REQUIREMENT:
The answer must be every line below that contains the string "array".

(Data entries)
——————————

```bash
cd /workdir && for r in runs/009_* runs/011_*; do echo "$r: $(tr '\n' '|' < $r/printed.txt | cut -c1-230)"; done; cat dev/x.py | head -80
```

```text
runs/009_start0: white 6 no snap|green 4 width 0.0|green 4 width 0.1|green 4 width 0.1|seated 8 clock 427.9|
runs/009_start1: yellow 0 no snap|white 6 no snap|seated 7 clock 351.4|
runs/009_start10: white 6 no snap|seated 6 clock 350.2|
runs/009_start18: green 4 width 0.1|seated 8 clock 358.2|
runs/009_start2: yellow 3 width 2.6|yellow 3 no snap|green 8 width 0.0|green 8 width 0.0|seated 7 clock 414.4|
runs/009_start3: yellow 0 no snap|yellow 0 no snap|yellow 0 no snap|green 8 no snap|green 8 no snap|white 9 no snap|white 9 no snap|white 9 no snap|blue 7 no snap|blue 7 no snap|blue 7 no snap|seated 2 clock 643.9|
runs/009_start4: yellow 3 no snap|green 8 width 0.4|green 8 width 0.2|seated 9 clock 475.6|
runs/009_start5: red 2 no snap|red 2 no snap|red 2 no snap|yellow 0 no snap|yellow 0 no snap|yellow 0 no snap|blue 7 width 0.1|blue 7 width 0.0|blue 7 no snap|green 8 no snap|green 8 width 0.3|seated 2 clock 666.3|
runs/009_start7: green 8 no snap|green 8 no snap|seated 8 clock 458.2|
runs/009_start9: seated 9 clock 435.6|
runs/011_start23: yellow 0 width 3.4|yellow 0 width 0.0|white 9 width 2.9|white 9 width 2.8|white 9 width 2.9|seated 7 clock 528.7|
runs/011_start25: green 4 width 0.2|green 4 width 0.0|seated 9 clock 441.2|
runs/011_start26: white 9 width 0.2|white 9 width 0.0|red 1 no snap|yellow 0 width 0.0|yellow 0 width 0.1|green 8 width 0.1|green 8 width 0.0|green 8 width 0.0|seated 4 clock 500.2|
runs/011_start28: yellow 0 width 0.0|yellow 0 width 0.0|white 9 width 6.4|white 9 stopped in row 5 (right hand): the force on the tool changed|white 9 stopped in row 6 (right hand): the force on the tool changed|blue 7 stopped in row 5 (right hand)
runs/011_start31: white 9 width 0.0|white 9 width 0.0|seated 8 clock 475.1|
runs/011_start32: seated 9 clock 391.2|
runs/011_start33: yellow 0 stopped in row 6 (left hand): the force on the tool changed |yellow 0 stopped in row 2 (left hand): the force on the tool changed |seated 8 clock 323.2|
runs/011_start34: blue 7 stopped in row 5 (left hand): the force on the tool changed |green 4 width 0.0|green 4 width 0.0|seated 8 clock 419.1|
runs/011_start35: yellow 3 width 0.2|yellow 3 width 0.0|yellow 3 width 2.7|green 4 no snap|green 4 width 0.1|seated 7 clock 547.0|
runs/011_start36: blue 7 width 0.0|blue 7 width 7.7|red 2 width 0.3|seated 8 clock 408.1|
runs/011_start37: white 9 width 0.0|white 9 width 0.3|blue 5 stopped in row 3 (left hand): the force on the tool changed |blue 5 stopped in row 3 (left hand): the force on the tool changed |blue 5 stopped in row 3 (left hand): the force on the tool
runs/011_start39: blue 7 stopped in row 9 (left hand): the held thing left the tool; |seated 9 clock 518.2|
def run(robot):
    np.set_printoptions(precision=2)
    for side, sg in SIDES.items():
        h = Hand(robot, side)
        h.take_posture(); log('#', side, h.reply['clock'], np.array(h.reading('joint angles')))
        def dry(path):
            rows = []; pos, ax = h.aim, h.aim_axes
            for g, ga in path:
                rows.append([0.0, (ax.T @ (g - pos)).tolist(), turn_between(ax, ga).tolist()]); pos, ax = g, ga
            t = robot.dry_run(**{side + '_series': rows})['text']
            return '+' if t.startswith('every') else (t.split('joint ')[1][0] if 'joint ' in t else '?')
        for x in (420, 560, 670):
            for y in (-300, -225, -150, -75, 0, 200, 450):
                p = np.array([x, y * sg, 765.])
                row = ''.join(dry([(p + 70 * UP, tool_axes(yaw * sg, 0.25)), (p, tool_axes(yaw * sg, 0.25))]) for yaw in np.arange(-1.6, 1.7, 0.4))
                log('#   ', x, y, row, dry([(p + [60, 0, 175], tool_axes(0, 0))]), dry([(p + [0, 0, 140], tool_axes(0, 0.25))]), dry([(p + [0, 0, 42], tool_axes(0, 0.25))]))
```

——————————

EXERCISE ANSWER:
        h.take_posture(); log('#', side, h.reply['clock'], np.array(h.reading('joint angles')))
                p = np.array([x, y * sg, 765.])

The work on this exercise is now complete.